A factor such as the weight of an illegal substance is not a reliable
indicator of a person's place in the drug trade. Anecdotal evidence
abounds of addicts, of wives and girlfriends, of low-level "mules" who
play negligible roles in drug organizations but receive heavy
penalties. The "big fish" trade them to prosecutors in exchange for
lesser charges.

Judges bound by mandatory minimums are stripped of their ability to
weigh all factors in determining a fair sentence. Such policies risk
gross injustices, and that is a risk Virginia does not need to take.

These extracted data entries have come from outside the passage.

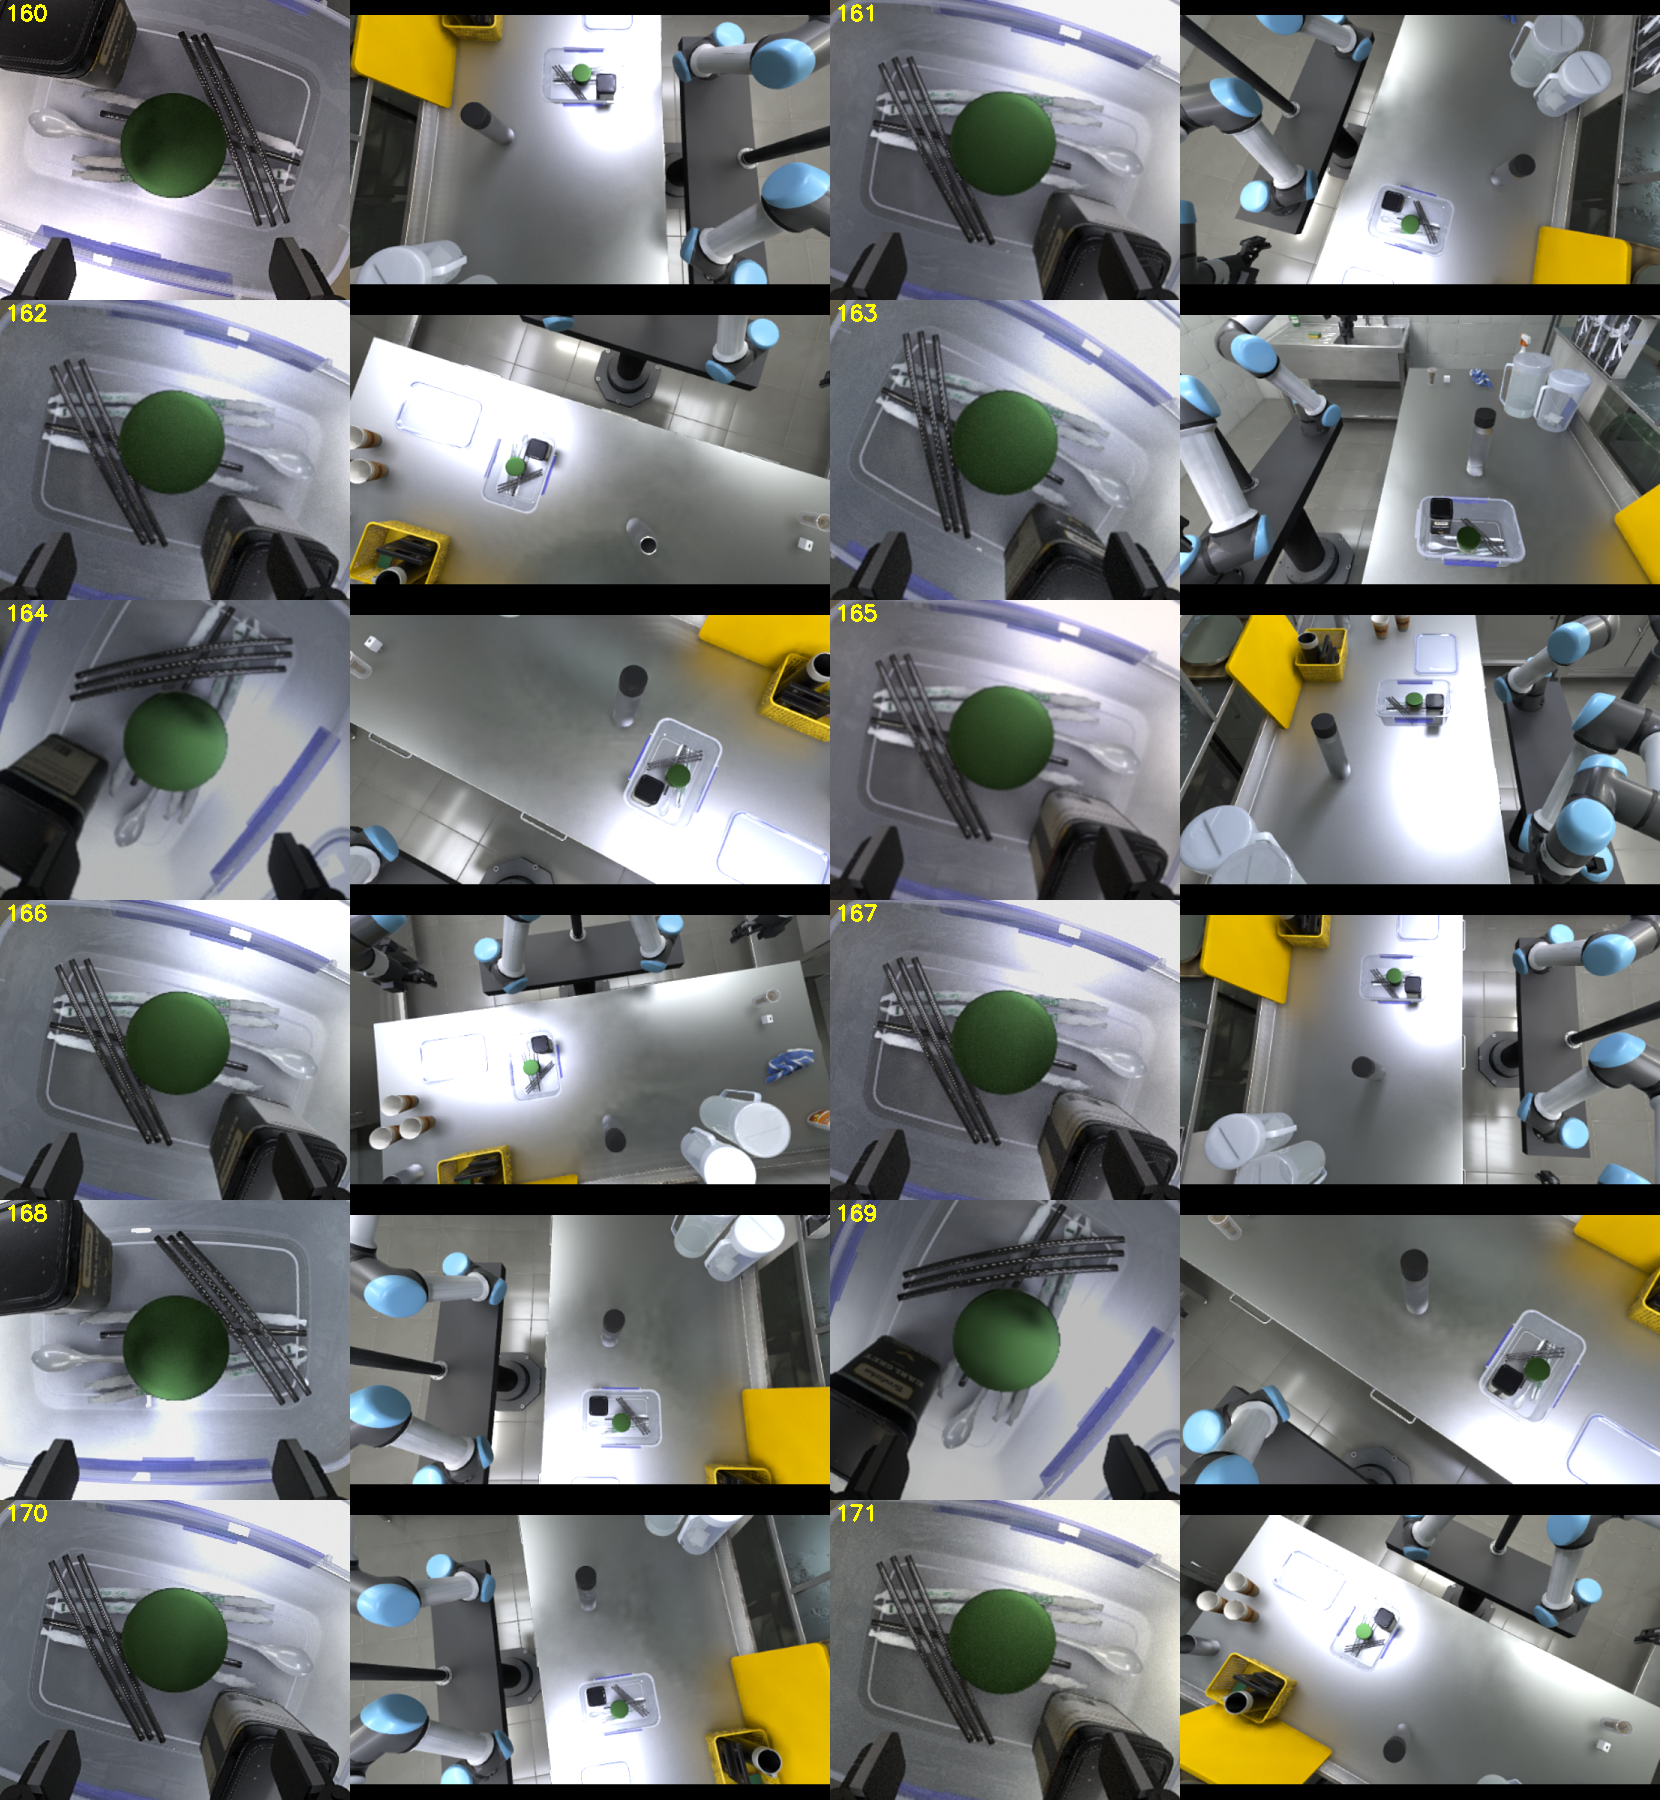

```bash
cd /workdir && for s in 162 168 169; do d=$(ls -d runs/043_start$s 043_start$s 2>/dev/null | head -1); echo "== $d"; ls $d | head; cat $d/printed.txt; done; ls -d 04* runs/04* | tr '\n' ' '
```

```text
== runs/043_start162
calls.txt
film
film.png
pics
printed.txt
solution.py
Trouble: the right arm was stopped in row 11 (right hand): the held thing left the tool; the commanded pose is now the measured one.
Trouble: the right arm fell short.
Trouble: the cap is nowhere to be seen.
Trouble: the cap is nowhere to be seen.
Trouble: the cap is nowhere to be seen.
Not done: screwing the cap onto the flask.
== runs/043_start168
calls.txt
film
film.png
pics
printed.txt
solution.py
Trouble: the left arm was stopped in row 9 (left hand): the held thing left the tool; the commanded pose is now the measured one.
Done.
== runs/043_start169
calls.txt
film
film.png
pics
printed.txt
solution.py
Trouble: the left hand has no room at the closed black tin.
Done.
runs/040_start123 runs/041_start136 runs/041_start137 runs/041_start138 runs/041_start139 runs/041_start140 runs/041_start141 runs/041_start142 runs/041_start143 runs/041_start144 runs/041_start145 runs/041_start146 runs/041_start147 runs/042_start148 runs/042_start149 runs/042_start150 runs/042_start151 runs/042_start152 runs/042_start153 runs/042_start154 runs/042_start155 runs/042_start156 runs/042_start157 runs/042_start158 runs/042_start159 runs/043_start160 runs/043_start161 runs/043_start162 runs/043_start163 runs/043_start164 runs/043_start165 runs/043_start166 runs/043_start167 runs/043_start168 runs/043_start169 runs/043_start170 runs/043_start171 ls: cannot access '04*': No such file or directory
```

The state has tough drug penalties, and a system for developing
reasonable sentencing guidelines. Just last year, the Virginia
Sentencing Commission recommended, and the (http://legis.state.va.us/)General
Assembly passed, stiffer penalties for repeat drug offenders.

Judges, of course, are free to depart from the guidelines. They can
impose lighter or heavier sentences, after taking into account
mitigating or aggravating circumstances. Tellingly, a commission
spokesman said it never has recommended setting mandatory minimum sentences.

SABRE's mandatory minimums smack more of political than of penal
concerns. Gilmore trotted the package out just before last fall's
legislative elections. Contrast this hastily offered, ill-conceived
initiative with the carefully crafted no-parole policy of the
preceding Allen administration.

A real need existed for that reform. It was implemented in a way that
avoided the "three-strikes-you're-out" pitfalls that played so well
politically in other states -- and yielded appalling results.

SABRE threatens to dig Virginia a deep pit of its own.